If you’re thinking that’s fine and we can wait a few more years until getting the original originals, there’s a much bigger problem. Although the sequels and prequels were done under Lucas’ new deal, that isn’t true of the first film. Fox didn’t just distribute the original Star Wars, but co-produced and co-financed it, and so they own the rights to it in perpetuity: basically, they have it forever. If Disney ever wants to release a complete Star Wars box-set, they’ll not only have to wait until 2020 to get the first five follow-ups, but they’ll then have fork out a tonne of cash to get the original in what would probably be the biggest single film deal in cinema history.

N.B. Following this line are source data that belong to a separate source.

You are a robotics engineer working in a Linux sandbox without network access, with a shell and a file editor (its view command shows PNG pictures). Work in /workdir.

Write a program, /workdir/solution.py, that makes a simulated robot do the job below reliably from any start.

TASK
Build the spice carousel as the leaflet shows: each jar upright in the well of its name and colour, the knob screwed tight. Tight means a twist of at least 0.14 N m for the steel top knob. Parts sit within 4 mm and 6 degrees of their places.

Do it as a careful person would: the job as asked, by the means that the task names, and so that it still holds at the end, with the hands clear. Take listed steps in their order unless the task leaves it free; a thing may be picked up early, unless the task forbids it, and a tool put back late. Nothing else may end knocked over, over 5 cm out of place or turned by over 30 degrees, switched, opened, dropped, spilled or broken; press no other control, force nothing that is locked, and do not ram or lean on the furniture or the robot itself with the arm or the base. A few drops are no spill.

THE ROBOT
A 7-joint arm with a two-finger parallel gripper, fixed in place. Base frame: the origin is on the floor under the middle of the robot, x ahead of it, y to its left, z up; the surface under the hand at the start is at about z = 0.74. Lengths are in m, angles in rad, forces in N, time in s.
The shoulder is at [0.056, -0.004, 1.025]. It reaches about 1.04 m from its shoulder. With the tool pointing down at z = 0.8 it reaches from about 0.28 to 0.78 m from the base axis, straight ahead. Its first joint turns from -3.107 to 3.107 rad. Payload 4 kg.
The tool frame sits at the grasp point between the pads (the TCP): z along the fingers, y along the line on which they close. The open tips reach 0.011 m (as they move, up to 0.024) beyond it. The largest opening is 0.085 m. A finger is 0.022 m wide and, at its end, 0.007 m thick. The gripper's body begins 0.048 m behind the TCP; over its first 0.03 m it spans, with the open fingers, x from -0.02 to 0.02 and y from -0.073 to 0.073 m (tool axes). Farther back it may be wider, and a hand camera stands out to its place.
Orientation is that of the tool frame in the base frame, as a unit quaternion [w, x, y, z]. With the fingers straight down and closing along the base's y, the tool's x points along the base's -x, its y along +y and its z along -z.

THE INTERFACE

This, of course, assumes that Disney would even be interested in releasing the untampered films at all. They’ve done similar things in the past with the likes of The Lion King, meddling with the film post-release and making the original previous version unavailable, so it’s very possible they don’t care too much about these fan moanings. Besides, the legal complications of a purchase or some other deal with Fox could, in the face of a franchise that is doing absolutely barnstorming returns from merchandising and sequels, make it something not worth the agro; because of the profitability of the very things Lucas negotiated for in 1977 that first created this issue, Disney may not want to bother.
So, in a nutshell, Disney own every bit of Star Wars expect for Star Wars, and the 1977 film itself may not even factor into their long-term plans for the franchise enough for that oversight to be an issue for them. While it’s not inconceivable that we’ll eventually get a re-release of the un-specialised trilogy (for the longest time an Episode VII was an impossibility), don’t bet on it happening anytime soon.
It’s a tough pill to swallow and brings to mind Obi-Wan’s rant from the end of Revenge of the Sith, but, looking forward, where does this leave fans? For those desperate for chimp-eye Palpatine and vaseline smudge landspeeders, not in the best of places really. There’s several great fan-led attempts at retroactively constructing the original cuts, using technology unfathomable in 1977 to recreate those great movies, that are definitely an option, but it’s a far cry from an official release. For now we’re just going have to settle for CGI’d up Episodes IV-VI and hope the future holds movies that evoke the classic Star Wars feel. And, based on Rogue One, that’s not going to be too bad a compromise.